Liebe Interessierte am Nach-Denk-Brief!
Liebe Freundinnen und Freunde!

Geh aus mein Herz und suche Freud!

Das Psychotherapeutenlied heißt es im Spaß unter den KirchenmusikerInnen. (Suche Freud) Was schnell gesagt als Witz gemeint ist, spiegelt aber eine tiefe Weisheit wider.
Paul Gerhardt schrieb das Lied in schwersten Zeiten, 1653, knapp nach dem großen Krieg und vielen persönlichen Schicksalsschlägen.

Es besingt die Schönheit der Natur, das neue Aufleben des Sommers, die große Vielfalt der Schöpfung.
Es besingt aber auch den Sommer der Ewigkeit, von dem die früheren Dichter und Sänger wussten, wie in dem Lied von Johann Walter:

Herzlich tut mich erfreuen die liebe Sommerzeit, wenn Gott wird schön erneuen alles zur Ewigkeit.

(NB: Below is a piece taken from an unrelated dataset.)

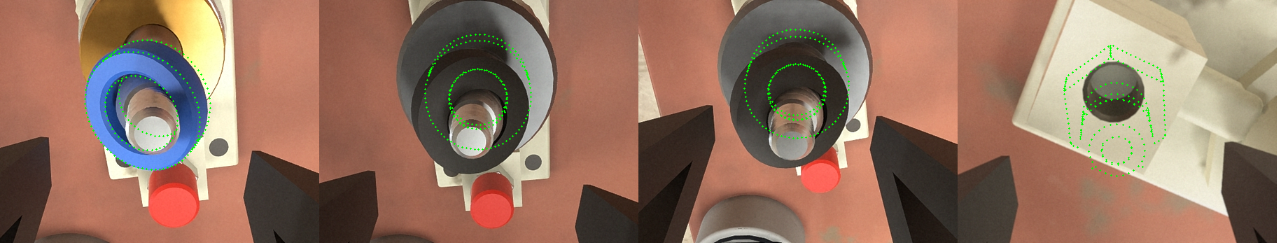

Das Lied, das zu den bekanntesten Liedern aus unserem Gesangbuch zählt, wird oft auch bei Beerdigungen gesungen, weil der Ausblick ins ewige Leben einen so wichtigen Aspekt in der Dichtung Paul Gerhardts und vor allem in diesem Lied einnimmt.
Was will doch wohl nach dieser Welt dort in dem reichen Himmelszelt und güldnen Schlosse werden. Strophe 9 oder in Strophe 10:
Welch hohe Lust, welch heller Schein wird wohl in Christi Garten sein! O wär ich da! O stünd ich schon, ach süßer Gott, vor deinem Thron 
(11) Gib, dass der Sommer deiner Gnad in meiner Seele früh und spat viel Glaubensfrüchte ziehe. (13)
Erwähle mich zum Paradeis und lass mich bis zur letzten Reis an Leib und Seele grünen. 
(15)

Im „Wegsingen“ der Sorgen, der Ängste und des Schmerzes kanndieses Lied tatsächlich therapeutische Wirkungen haben. Dabei geht es nicht um das Kleinreden oder gar das Wegleugnen. Paul Gerhardt kann fast haltlos loben und preisen, das Leben besingen, und die Schönheit preisen. Und dennoch kann er dafür aufmerksam sein, dass daneben, und zwar wirklich ganz dicht daneben, der Tod lauert.

Die Rituale der Sommersonnenwende machen Ähnliches deutlich.

Mit dem Feuer bitten die Menschen um eine gute Ernte und damit auch um den Segen Gottes für Künftiges – selbst wenn sie Gott nicht im Munde führen.

Übers Feuer zu springen, gehört natürlich auch zu dem Fest, es soll Unheil abwenden und böse Dinge jeder Art, es soll also apotropäische Wirkung haben. So nebenbei war es auch eine Mutprobe für die jungen Männer. Diese haben in früheren Zeiten vorher im Tanz mit aphrodisierenden Kräutern um die Hüfte Mut und Kraft geschöpft für so manche Aufgabe. Ebenso sollten die Blütenkränze der Mädchen heilend und stärkend wirken.

Schicken wir unser Herz hinaus, damit es Freude und Glück und reichlich Segen einhole im nun begonnenen Sommer!